Keywords: idyll, romantic poem, Hans Kuhelgarten, N. V. Gogol, parallelism.
«Г анц Кюхельгартен», как известно, -первое напечатанное произведение Гоголя. Долгое время это юношеское сочинение писателя находилось в тени других, более известных произведений Гоголя. Но в последнее время литературоведение стало более внимательно присматриваться к нему. И в результате обнаружилось, что в этой во многом незрелой книге содержатся идеи и образы, предвосхищающие поэтику гоголевских шедевров [1, 2, 4, 8].
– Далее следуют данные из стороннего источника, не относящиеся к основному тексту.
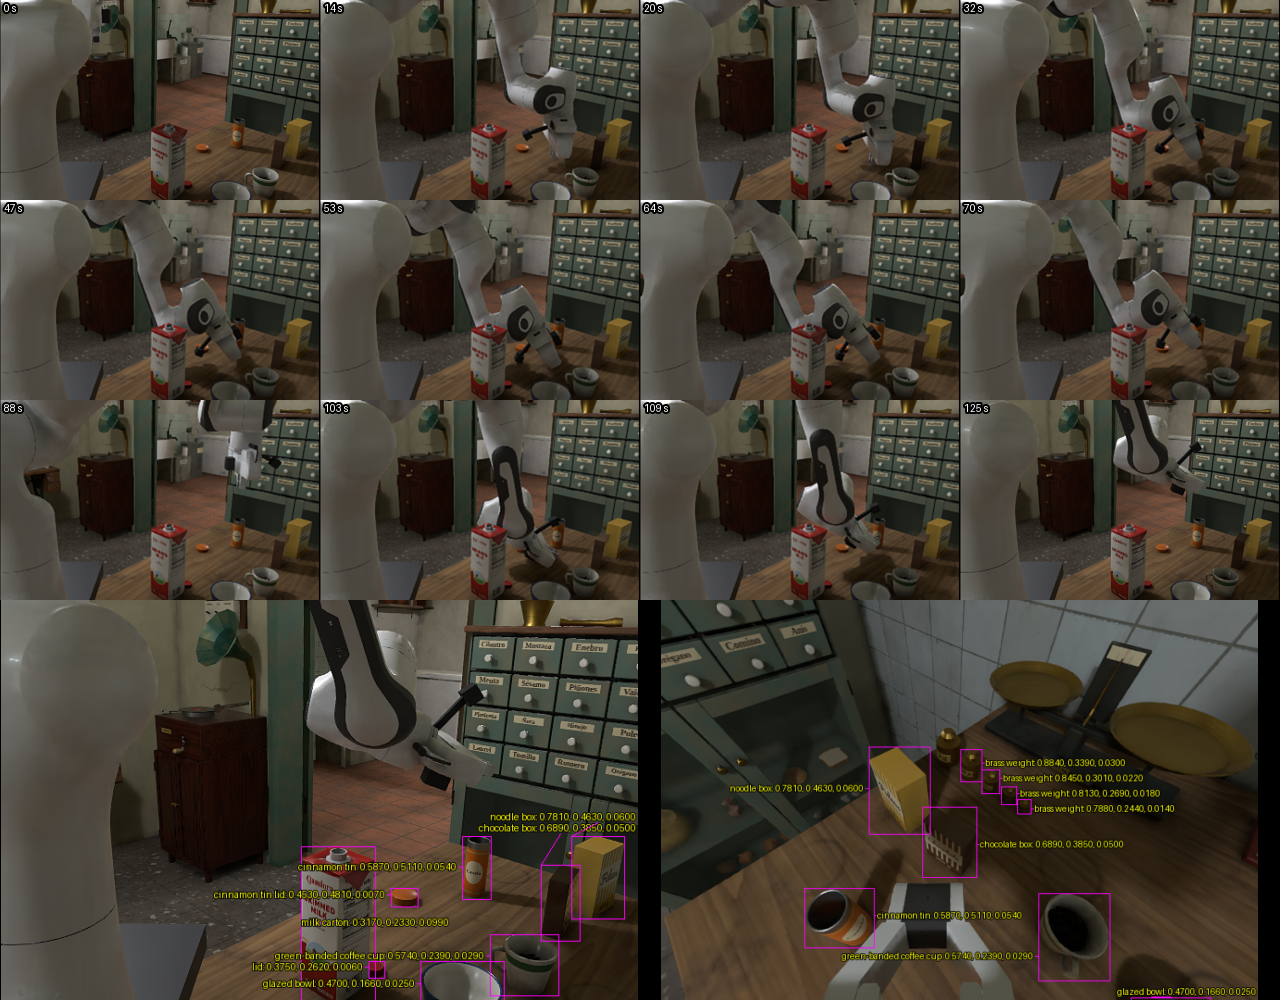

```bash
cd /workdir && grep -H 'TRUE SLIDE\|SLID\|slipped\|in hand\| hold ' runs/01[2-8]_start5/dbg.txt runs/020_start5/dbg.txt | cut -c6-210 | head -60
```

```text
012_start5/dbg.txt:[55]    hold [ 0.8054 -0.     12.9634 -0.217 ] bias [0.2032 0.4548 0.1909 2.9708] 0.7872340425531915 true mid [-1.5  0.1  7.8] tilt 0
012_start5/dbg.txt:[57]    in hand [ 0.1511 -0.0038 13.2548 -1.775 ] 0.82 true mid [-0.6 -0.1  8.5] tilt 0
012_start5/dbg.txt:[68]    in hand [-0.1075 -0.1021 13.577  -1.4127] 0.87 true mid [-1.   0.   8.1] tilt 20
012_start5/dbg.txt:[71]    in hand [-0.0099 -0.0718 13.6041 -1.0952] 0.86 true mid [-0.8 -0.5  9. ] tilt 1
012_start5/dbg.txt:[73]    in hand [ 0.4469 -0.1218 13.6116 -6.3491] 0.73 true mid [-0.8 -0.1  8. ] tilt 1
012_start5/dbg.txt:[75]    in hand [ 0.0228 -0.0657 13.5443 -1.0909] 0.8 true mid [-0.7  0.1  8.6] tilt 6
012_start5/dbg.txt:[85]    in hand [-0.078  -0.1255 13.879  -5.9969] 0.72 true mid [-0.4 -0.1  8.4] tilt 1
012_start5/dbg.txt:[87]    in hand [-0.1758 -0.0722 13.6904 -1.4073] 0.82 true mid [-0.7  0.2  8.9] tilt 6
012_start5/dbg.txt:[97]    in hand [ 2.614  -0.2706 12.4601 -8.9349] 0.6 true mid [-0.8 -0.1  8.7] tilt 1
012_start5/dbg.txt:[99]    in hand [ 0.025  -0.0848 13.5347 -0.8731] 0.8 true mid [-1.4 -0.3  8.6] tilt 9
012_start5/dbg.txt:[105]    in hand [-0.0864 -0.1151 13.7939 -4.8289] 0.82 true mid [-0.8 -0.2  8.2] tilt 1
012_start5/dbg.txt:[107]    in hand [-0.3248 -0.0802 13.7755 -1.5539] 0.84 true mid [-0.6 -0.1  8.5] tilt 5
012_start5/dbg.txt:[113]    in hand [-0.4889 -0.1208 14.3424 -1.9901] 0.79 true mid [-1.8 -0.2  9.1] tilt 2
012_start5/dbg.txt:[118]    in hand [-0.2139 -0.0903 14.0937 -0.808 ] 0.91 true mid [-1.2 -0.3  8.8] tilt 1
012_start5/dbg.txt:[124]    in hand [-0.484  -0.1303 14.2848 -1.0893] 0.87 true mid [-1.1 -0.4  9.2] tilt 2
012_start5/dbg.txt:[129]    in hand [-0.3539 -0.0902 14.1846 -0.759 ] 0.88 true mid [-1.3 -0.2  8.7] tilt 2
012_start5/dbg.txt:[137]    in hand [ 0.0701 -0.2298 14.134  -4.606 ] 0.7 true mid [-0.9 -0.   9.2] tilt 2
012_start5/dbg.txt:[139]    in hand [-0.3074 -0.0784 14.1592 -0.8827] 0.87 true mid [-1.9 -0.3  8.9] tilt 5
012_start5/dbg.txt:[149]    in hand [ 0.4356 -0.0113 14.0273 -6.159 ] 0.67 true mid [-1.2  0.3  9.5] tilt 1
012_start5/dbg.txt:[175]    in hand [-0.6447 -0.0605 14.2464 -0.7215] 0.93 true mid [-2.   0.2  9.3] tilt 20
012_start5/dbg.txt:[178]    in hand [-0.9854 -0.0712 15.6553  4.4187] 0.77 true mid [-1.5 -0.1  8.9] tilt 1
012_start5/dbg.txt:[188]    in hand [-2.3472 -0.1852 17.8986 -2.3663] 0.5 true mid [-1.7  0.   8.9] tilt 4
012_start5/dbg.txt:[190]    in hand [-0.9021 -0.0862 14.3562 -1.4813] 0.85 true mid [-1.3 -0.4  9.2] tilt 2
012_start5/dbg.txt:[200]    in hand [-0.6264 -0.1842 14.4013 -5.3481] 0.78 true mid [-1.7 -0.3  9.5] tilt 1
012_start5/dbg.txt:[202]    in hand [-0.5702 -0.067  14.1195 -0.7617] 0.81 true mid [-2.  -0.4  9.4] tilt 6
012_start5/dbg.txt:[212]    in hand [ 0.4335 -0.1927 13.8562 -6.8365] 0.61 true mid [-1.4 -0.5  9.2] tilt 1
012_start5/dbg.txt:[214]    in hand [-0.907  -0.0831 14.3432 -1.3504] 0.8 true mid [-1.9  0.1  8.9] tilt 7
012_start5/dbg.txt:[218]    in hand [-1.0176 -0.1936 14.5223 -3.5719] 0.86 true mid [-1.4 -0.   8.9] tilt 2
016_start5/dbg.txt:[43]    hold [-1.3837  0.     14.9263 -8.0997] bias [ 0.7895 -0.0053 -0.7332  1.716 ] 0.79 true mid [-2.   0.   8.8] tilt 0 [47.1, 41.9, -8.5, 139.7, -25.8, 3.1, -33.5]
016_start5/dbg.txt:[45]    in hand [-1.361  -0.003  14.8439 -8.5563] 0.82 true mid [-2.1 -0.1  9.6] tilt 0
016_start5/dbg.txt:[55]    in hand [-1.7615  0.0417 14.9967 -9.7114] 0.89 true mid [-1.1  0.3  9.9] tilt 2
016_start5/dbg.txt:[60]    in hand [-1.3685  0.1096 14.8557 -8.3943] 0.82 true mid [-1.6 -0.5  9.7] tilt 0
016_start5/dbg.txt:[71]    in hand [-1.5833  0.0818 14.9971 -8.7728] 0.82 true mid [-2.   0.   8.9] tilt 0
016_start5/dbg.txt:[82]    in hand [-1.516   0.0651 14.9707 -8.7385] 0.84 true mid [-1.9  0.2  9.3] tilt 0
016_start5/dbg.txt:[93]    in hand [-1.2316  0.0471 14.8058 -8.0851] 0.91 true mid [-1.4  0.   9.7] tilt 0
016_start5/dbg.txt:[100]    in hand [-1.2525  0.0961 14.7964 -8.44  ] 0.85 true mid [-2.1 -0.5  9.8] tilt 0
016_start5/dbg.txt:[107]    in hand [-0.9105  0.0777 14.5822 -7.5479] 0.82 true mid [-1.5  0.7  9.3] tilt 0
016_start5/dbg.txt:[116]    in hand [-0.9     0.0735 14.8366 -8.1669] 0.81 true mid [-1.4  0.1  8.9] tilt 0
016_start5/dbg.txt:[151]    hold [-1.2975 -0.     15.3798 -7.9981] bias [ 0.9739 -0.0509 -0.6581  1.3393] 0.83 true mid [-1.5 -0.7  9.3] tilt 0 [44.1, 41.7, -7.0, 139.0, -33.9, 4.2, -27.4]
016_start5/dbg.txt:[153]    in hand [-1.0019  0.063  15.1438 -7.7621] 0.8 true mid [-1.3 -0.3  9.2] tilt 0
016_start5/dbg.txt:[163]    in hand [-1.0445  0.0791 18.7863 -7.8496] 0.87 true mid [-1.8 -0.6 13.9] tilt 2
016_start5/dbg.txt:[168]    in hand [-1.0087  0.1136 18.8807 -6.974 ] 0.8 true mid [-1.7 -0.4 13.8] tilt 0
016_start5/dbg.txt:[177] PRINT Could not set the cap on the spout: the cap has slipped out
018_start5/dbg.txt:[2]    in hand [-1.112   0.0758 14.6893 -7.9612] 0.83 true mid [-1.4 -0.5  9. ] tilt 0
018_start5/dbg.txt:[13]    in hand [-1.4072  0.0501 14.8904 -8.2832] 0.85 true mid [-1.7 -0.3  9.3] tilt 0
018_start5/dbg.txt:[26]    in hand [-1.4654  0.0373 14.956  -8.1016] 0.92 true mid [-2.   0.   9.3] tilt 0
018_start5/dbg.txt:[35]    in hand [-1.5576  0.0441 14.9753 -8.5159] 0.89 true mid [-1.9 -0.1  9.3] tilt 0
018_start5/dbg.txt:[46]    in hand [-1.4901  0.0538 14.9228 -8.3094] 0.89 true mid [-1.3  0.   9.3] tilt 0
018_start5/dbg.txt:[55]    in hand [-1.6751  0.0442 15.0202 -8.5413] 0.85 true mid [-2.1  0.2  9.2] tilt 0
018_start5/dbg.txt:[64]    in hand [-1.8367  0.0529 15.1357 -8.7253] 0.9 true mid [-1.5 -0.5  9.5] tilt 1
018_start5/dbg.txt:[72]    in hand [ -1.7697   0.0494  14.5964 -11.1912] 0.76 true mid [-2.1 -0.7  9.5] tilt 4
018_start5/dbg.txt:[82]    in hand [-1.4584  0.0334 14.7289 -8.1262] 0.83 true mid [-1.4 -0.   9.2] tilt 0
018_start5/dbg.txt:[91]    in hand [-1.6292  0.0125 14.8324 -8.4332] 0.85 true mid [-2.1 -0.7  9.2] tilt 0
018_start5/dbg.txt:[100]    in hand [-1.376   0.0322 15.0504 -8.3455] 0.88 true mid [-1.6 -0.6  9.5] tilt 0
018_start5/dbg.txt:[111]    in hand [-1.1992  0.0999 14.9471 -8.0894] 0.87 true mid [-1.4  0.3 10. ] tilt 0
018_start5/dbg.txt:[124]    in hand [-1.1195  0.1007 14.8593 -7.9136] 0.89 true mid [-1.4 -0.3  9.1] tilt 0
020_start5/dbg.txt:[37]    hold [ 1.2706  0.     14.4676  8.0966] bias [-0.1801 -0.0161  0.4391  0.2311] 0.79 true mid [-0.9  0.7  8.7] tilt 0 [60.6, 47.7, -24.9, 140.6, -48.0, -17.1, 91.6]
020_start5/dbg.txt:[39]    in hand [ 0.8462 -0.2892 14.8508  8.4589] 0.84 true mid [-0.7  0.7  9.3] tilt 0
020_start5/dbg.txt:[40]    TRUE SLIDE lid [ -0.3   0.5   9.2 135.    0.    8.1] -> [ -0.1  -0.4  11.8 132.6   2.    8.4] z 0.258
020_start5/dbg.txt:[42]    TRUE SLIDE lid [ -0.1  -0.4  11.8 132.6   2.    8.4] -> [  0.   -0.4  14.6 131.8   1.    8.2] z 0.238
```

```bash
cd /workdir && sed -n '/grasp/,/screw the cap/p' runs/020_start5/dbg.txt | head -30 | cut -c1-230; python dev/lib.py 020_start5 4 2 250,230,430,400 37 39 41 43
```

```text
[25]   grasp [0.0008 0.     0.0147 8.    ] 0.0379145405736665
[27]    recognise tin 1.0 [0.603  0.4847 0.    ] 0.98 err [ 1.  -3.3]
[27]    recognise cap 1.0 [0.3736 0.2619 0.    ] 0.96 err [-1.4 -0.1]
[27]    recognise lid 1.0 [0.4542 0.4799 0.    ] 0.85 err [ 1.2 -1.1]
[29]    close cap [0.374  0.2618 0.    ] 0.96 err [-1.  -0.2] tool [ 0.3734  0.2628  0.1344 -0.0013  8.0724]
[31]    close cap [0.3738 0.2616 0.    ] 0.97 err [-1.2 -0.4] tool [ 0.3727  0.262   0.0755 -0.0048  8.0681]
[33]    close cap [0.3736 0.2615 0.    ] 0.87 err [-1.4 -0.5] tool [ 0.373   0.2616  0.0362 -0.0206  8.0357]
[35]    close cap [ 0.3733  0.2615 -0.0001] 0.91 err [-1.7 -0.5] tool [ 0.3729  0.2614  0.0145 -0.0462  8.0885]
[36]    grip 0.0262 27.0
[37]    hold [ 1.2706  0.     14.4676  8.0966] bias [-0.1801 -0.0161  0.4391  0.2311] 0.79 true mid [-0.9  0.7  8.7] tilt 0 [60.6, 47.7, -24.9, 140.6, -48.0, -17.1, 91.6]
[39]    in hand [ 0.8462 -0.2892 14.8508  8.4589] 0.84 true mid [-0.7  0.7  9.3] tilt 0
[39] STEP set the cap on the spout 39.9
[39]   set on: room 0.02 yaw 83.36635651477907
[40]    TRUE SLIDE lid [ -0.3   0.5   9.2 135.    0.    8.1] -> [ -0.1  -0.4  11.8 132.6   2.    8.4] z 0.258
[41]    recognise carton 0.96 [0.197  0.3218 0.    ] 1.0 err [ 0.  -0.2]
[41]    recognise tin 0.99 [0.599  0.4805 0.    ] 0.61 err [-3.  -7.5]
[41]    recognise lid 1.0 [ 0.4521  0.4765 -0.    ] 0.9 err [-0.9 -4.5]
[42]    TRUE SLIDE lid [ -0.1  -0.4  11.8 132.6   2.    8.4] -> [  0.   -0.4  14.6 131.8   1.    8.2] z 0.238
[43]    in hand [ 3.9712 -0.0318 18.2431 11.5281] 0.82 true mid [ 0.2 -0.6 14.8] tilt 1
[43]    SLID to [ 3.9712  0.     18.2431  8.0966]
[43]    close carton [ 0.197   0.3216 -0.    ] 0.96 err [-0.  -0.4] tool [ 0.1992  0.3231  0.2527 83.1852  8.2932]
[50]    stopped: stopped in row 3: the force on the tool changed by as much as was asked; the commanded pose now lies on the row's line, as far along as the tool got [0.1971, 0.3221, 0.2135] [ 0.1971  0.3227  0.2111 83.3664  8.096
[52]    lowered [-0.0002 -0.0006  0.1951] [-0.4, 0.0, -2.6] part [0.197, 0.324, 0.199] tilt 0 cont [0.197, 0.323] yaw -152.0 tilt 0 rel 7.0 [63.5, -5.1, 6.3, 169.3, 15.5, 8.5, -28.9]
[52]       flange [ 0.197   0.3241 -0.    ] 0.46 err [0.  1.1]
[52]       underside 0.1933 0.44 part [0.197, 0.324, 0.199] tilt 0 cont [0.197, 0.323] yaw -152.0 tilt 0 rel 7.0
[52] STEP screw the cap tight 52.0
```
Книга вышла с подзаголовком «идиллия в картинах». То, что Гоголь впервые выступает на литературном поприще в Петербурге с идиллией, -факт уже сам по себе показательный. Но, кроме того, учитывая этимологию понятия (е1ёуШоп в пер. с древнегреч. -картина, вид), следует ответить на вопрос: зачем Гоголю понадобилось это тавтологическое определение жанра? Логично предположить, что автор хотел не просто подчеркнуть жанр произведения, но и напомнить, усилить его первоначальную семантику.
Жанр идиллии заключает в себе некую смысловую ловушку: с одной стороны, в
ней поэтизируется патриархальное существование, непритязательное и наивное. Но, с другой - умиление таким бытием свойственно лишь сознанию, утратившему и наивность, и непосредственность. Здесь следует напомнить историю возникновения жанра идиллии: он появляется в античной
литературе в эпоху эллинизма. Для данного периода характерны, по мнению А. Ф. Лосева, аполитичность и углубление индивидуализма [6. С. 214]. А. Ф. Лосев особо предостерегает от
распространенного заблуждения считать идиллию чем-то простеньким и незамысловатым [6. С. 234-236].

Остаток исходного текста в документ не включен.